Y aun así, existen manchas en ese expediente impecable, que lastran más la maltrecha reputación de la monarquía belga en los últimos tiempos. En enero de este año, Fabiola de Bélgica se vio envuelta en una polémica a cuenta de la fundación Fons Pereos que había creado con el fin de atender a sus herederos y con fines católicos y por la que podía evadir el impuesto de sucesiones.

La formación del coro se ha hecho con la unión de alumnos de 14 colegios "desde La Moraleja a Vallecas, públicos y privados", matiza Urbiola. Los ensayos se han prolongado cuatro meses, repartidos entre grupos más pequeños y aquellos generales realizados en los gimnasios del colegio de Mirasierra.

 Estas 500 voces cantan por un fin benéfico. El objetivo es que con los beneficios del concierto se sufraguen 500 becas de comedor y donaciones a banco de alimentos, que organizarán Cáritas Española y la Federación Española de Banco de Alimentos. Ha habido una fila cero para la realización de donativos.

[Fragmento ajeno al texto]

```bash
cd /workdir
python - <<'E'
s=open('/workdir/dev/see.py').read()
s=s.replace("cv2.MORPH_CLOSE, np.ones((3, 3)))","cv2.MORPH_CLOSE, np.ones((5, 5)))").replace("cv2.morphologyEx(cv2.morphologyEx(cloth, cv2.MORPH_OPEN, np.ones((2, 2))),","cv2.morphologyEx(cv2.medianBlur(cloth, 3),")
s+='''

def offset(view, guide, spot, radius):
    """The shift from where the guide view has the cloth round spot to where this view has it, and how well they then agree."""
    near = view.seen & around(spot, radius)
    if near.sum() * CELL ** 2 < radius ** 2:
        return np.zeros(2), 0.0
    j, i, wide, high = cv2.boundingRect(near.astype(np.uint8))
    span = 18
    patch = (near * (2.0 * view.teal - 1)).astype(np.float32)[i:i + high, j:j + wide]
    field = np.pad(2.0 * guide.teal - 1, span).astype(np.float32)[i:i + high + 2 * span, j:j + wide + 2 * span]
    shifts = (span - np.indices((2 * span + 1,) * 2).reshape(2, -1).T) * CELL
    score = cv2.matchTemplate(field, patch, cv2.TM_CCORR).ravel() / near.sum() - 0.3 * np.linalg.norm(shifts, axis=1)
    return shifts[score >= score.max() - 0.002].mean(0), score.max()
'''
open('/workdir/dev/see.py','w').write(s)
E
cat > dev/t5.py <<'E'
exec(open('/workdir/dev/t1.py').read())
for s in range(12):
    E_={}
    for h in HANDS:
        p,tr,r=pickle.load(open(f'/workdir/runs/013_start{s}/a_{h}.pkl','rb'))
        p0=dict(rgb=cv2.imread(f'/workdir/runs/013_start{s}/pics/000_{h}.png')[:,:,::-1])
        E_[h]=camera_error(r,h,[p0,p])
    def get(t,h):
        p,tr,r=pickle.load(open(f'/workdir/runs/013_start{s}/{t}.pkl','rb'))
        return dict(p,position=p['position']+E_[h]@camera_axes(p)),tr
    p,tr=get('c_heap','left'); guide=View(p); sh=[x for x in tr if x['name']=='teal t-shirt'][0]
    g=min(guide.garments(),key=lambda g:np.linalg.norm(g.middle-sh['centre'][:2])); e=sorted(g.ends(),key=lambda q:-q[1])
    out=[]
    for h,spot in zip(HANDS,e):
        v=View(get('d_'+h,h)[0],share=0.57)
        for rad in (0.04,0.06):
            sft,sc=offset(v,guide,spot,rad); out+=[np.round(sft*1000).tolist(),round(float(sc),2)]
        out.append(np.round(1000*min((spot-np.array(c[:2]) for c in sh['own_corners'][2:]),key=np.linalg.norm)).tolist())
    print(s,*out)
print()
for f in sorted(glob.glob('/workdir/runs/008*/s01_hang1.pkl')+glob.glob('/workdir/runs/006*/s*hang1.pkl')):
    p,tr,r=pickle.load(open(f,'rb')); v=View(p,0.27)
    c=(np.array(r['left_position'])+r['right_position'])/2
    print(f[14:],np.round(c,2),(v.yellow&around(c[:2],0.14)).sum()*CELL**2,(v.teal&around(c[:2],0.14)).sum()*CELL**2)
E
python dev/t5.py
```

Además la revista ¡Hola! participa con un reportaje en exclusiva al que se han unido Adolfo Suárez Illana y su esposa, Luis Alfonso de Borbón y su mujer Margarita Vargas, Marina Danko, Anne Igatirburu, Carmen Martínez Bordiú, el ganadero Samuel Flores, y Finito de Córdoba, entre otros, con ocasión del concierto. El dinero se destinará a la ONG Por la sonrisa de un niño para la escolarización de 500 niños en Camboya.